The trajectory has been steep. Six years earlier, in 2020, eco-friendly vehicles represented just 9.1 percent of new registrations. By 2023, that figure had climbed to 25.5 percent. Last year it reached 38.5 percent. The jump from 2025 to the first half of 2026—a gain of nearly 12 percentage points in just six months—suggests the market has entered a new phase of acceleration rather than gradual transition.
Electric vehicles alone tell the story of this shift. EV registrations more than doubled year-over-year, jumping 112.6 percent to reach 198,969 units in the first half of 2026. It was the only major powertrain category to post growth; everything else contracted or held flat. This surge has fundamentally altered the competitive landscape. Traditional gasoline-powered vehicles, which once dominated Korean roads, now account for just 39 percent of new registrations—the first time they have fallen below the 40 percent threshold since 2016, when they still commanded 39.9 percent of the market.
Two factors appear to have converged to produce this inflection point.

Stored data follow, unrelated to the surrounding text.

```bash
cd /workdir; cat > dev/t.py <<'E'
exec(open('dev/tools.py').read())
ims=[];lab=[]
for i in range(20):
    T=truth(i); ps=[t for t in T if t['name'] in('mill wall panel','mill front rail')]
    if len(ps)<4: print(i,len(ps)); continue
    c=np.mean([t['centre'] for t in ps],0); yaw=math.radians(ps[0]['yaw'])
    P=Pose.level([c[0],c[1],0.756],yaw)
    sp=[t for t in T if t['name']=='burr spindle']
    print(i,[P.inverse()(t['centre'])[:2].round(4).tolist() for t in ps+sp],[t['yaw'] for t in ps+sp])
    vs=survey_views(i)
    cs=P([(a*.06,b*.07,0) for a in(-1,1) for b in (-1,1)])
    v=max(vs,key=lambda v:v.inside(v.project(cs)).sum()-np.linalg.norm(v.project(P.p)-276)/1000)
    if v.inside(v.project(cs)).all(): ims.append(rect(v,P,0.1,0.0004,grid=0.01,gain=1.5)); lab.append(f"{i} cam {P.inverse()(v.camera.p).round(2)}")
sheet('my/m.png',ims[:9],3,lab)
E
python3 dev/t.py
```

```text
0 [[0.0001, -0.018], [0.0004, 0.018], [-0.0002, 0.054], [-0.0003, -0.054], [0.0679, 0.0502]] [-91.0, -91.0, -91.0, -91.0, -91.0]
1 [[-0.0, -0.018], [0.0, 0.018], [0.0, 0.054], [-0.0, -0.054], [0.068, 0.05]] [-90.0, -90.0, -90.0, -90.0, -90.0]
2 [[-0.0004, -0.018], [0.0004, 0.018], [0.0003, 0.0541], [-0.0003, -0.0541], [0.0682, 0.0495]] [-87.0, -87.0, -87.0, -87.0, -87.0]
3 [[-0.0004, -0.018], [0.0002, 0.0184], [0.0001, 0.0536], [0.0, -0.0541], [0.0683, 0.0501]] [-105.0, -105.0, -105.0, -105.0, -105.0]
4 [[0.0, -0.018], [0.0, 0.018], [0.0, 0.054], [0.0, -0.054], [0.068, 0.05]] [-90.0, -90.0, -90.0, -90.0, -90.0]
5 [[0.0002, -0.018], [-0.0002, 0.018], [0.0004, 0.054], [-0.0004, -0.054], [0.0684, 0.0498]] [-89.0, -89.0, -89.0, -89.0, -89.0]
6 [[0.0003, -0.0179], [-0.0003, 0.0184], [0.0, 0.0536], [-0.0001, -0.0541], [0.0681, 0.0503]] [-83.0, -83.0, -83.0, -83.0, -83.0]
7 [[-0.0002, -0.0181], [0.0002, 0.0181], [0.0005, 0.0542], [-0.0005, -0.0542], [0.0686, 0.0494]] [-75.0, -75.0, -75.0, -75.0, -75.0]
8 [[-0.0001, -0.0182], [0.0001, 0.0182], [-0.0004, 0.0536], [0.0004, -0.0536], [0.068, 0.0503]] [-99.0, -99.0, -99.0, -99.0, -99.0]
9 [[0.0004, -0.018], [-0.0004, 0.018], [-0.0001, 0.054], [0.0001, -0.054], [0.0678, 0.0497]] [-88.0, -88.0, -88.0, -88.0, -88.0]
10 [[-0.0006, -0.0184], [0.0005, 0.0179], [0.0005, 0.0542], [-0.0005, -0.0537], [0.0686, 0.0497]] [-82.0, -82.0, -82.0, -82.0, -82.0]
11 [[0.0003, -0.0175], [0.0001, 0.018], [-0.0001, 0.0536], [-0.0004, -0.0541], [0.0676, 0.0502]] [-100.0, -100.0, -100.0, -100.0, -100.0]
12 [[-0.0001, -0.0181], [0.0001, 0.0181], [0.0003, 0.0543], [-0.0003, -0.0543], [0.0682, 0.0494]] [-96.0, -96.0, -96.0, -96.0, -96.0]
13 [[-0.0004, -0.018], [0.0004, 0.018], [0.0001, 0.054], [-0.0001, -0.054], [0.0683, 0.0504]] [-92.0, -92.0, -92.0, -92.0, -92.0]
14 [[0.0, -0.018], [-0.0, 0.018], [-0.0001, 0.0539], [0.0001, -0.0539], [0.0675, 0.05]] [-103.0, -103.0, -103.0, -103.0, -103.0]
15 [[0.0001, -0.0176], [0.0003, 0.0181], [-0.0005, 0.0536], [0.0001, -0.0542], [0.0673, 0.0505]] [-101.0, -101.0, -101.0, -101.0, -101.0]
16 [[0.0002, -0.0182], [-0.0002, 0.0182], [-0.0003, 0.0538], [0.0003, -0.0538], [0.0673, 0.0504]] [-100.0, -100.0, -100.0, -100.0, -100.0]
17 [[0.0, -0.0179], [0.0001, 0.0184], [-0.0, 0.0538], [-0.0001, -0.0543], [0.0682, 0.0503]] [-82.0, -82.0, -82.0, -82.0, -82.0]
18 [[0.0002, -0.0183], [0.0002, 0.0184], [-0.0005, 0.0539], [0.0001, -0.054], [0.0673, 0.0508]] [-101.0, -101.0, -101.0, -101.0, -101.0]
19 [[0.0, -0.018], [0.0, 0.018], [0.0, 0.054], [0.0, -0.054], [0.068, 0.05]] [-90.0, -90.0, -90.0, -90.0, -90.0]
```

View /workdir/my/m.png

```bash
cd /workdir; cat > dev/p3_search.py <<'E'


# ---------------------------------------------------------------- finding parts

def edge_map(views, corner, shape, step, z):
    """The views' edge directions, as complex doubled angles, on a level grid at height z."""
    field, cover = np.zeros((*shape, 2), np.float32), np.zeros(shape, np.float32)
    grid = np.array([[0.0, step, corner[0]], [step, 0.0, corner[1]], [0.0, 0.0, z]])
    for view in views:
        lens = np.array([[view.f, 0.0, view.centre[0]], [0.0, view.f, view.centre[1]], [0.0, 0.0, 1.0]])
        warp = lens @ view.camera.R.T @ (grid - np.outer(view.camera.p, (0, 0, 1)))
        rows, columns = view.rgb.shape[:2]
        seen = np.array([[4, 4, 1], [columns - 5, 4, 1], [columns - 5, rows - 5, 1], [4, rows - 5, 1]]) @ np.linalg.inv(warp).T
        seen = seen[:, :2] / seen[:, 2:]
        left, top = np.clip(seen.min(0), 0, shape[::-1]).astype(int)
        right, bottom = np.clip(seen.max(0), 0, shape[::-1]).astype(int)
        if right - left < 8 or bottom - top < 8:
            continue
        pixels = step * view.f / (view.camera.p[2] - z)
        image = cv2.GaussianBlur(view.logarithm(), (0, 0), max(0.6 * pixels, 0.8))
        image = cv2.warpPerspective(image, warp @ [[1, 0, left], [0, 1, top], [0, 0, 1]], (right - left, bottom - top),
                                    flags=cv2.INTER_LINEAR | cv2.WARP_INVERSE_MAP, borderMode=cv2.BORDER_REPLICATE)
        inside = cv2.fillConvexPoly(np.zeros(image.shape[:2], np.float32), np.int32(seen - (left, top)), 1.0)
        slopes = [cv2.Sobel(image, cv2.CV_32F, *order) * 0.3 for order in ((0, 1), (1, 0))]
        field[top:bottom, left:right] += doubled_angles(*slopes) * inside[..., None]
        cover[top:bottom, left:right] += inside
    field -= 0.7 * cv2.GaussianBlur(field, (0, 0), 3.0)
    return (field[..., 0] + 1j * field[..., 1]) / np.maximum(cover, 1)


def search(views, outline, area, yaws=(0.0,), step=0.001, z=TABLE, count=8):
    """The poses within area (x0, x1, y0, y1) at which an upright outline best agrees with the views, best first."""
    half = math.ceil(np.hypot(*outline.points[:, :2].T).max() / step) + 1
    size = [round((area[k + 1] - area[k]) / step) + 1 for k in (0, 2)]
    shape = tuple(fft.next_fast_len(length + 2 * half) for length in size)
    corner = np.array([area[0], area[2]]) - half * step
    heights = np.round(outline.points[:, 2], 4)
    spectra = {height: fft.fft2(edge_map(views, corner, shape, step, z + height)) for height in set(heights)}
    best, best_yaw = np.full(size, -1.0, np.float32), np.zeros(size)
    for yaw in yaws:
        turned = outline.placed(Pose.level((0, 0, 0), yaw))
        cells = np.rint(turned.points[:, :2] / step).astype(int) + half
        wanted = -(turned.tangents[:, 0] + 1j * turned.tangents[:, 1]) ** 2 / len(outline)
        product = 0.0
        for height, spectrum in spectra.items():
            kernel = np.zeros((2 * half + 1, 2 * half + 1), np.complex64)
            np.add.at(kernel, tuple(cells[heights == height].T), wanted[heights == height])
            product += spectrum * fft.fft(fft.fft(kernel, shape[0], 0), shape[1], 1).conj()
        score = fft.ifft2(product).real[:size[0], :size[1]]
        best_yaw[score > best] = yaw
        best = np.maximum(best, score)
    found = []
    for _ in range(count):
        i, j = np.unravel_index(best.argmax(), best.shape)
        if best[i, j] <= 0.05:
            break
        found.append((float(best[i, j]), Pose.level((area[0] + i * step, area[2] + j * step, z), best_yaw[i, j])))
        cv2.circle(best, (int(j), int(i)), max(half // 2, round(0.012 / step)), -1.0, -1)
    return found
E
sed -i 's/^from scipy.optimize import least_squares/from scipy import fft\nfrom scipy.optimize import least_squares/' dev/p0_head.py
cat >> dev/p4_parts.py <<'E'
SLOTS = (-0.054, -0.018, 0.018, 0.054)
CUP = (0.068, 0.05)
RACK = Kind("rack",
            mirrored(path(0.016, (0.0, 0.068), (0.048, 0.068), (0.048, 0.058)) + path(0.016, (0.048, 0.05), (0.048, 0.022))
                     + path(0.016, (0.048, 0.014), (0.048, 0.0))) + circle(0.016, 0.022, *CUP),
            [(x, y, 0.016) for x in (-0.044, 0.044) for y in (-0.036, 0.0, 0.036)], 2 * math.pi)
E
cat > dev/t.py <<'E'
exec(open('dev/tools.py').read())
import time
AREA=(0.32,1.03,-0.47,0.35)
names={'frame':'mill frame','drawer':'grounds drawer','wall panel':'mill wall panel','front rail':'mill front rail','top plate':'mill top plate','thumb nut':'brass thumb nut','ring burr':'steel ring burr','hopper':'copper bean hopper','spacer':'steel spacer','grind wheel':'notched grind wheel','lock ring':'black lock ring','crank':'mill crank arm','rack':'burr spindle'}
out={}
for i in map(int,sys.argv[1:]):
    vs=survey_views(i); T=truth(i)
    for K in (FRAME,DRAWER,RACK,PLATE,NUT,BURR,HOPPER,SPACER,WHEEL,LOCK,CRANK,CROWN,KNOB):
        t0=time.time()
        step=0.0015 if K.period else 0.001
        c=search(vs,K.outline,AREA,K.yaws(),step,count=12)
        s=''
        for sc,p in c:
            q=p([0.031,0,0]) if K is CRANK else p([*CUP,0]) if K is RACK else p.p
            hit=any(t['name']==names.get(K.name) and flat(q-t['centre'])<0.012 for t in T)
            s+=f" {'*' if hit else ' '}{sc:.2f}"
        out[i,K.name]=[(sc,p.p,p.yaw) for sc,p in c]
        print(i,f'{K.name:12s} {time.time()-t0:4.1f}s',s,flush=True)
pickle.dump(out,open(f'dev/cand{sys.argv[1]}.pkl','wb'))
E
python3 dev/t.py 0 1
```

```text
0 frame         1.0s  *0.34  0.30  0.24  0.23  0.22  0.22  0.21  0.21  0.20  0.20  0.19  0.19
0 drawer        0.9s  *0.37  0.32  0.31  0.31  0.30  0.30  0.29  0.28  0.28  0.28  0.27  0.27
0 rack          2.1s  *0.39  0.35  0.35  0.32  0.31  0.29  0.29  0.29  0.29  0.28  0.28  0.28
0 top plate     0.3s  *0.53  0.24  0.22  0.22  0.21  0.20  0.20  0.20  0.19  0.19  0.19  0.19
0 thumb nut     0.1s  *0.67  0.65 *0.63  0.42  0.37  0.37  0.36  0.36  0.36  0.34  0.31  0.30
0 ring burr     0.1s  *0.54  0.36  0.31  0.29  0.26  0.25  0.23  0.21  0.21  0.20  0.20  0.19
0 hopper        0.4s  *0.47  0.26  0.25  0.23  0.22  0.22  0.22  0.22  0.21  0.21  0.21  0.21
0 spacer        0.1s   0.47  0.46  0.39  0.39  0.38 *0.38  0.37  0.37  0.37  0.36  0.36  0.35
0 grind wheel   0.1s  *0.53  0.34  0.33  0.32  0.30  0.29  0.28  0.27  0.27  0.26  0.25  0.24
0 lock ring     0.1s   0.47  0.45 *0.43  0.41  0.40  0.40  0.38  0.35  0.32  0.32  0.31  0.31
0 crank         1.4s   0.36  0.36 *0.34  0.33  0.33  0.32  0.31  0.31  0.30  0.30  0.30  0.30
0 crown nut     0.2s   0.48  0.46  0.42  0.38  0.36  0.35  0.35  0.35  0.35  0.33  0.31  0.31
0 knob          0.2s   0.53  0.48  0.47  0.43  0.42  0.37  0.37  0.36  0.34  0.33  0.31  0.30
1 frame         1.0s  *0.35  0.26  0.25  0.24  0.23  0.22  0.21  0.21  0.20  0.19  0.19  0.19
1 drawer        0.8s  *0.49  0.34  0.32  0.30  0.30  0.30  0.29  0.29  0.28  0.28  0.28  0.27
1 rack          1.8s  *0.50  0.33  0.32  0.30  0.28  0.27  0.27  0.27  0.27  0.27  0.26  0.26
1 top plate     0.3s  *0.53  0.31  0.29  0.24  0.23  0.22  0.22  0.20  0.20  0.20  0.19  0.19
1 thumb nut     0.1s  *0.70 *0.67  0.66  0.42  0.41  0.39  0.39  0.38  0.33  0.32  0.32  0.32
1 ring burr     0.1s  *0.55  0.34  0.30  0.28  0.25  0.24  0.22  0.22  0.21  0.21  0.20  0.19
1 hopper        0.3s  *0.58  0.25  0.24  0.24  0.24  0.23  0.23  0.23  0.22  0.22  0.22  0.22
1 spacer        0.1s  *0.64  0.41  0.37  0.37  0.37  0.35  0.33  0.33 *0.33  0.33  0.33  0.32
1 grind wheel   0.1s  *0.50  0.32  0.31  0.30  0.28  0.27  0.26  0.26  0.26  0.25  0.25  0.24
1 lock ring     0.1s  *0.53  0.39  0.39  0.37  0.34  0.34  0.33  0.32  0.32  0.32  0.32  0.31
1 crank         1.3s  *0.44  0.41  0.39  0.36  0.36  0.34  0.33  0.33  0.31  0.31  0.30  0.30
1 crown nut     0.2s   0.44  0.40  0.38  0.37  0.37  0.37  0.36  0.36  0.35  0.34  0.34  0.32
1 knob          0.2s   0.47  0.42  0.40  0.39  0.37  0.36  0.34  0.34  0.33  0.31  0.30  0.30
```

The first is supply: manufacturers have dramatically expanded their electric vehicle lineups, giving consumers far more choices than existed even two years ago. The second is government policy. South Korea's early disbursement of EV purchase subsidies has made electric vehicles financially competitive with their gasoline counterparts for a much broader segment of buyers. An industry official noted that this combination of expanded model availability and timely financial incentives has transformed what was once a niche market segment into something approaching mainstream status.
What happens next will depend partly on whether this momentum can sustain itself. The government subsidies that helped accelerate adoption are not infinite, and consumer preferences can shift. But the data suggests something more fundamental has changed in how Koreans think about their next vehicle purchase. The market has crossed from a state where eco-friendly cars were an alternative choice to one where they are simply the default. For an automotive industry built on gasoline engines for more than a century, that represents a genuine rupture.
Notable Quotes
An expanded lineup of new models and the early disbursement of government EV subsidies have helped eco-friendly vehicles become mainstream in the domestic auto market— Industry official
The Hearth Conversation Another angle on the story
What made this particular moment the tipping point? Why now and not two years ago?
The numbers suggest it wasn't one thing but two things arriving at the same time. Manufacturers finally had enough electric models on the showroom floor that people could actually choose one. And the government timed its subsidies well—they came early in the year when people were making purchase decisions.
So it's not that Koreans suddenly decided they cared more about the environment?
That may be part of it, but the data doesn't tell us that story. What we can see is that when the price gap narrowed and the selection widened, people chose electric. Whether that's conviction or convenience is harder to say.
Gasoline cars fell below 40 percent for the first time since 2016. That's a dramatic reversal in a decade.
It is. But notice that gasoline still accounts for 39 percent of the market. This isn't the end of internal combustion engines in Korea—it's the moment when they stopped being the obvious choice.
What happens if the subsidies dry up?
That's the real question. The market has momentum now, but subsidies were clearly a significant part of what made this happen. If they disappear, we'll find out whether this transition is self-sustaining or whether it was largely price-driven.